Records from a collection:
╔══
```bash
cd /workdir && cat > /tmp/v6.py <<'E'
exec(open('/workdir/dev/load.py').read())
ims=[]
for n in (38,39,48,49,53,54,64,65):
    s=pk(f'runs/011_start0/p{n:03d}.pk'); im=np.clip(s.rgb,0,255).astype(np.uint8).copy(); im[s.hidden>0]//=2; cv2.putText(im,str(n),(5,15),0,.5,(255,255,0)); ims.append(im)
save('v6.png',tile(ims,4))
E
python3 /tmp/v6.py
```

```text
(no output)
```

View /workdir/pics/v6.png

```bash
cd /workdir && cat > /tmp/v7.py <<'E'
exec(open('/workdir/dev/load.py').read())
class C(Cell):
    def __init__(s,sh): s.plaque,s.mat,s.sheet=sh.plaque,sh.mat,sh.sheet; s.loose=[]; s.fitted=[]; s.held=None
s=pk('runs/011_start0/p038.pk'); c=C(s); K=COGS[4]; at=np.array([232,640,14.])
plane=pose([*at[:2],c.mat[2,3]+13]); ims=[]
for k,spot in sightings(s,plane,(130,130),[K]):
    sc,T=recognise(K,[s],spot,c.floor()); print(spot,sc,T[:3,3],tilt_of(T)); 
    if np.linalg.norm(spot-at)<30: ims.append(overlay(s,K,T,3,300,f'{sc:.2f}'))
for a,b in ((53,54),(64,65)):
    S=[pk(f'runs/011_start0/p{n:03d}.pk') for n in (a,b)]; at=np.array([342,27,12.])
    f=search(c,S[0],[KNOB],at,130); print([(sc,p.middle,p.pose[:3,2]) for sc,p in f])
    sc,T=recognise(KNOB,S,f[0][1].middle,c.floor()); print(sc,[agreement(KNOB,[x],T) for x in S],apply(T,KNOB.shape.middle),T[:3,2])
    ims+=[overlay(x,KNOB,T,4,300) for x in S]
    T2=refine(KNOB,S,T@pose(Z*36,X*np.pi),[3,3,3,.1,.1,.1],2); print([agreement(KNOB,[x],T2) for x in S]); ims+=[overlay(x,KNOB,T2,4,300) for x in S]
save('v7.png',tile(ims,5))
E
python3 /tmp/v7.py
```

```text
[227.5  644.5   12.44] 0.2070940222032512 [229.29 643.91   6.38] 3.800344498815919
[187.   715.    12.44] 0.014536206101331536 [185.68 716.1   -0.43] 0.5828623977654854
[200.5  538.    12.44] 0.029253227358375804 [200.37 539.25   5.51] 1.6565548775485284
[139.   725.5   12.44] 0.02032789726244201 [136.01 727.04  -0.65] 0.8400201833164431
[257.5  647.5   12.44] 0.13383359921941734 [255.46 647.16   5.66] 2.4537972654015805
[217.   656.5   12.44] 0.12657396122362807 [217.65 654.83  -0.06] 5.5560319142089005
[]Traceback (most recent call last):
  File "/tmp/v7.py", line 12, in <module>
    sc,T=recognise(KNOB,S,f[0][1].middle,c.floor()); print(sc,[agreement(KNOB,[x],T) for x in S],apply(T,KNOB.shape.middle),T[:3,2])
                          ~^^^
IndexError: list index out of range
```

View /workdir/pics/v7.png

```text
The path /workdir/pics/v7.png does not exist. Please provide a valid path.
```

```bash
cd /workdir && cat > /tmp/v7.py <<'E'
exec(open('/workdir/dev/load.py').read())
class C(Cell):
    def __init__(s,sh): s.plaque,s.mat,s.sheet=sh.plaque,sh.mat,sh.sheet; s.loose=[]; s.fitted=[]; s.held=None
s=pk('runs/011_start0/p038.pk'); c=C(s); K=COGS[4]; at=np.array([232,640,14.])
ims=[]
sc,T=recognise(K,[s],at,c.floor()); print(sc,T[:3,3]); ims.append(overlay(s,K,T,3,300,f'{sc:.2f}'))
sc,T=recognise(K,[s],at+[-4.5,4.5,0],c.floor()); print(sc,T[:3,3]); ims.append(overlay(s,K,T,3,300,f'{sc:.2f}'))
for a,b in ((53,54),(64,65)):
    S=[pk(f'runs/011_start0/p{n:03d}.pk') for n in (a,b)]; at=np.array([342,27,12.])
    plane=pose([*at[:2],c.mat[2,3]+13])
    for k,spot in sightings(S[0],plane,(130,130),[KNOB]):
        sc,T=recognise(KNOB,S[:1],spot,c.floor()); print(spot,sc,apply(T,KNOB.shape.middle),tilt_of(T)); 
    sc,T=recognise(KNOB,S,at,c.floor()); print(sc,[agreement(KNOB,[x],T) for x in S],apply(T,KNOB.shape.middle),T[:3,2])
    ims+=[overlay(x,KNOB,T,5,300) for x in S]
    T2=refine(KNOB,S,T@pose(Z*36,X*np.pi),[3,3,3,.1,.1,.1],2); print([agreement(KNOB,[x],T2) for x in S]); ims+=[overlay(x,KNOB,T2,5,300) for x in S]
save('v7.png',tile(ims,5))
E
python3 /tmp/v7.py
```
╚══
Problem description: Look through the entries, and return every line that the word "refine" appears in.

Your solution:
    T2=refine(KNOB,S,T@pose(Z*36,X*np.pi),[3,3,3,.1,.1,.1],2); print([agreement(KNOB,[x],T2) for x in S]); ims+=[overlay(x,KNOB,T2,4,300) for x in S]
    T2=refine(KNOB,S,T@pose(Z*36,X*np.pi),[3,3,3,.1,.1,.1],2); print([agreement(KNOB,[x],T2) for x in S]); ims+=[overlay(x,KNOB,T2,5,300) for x in S]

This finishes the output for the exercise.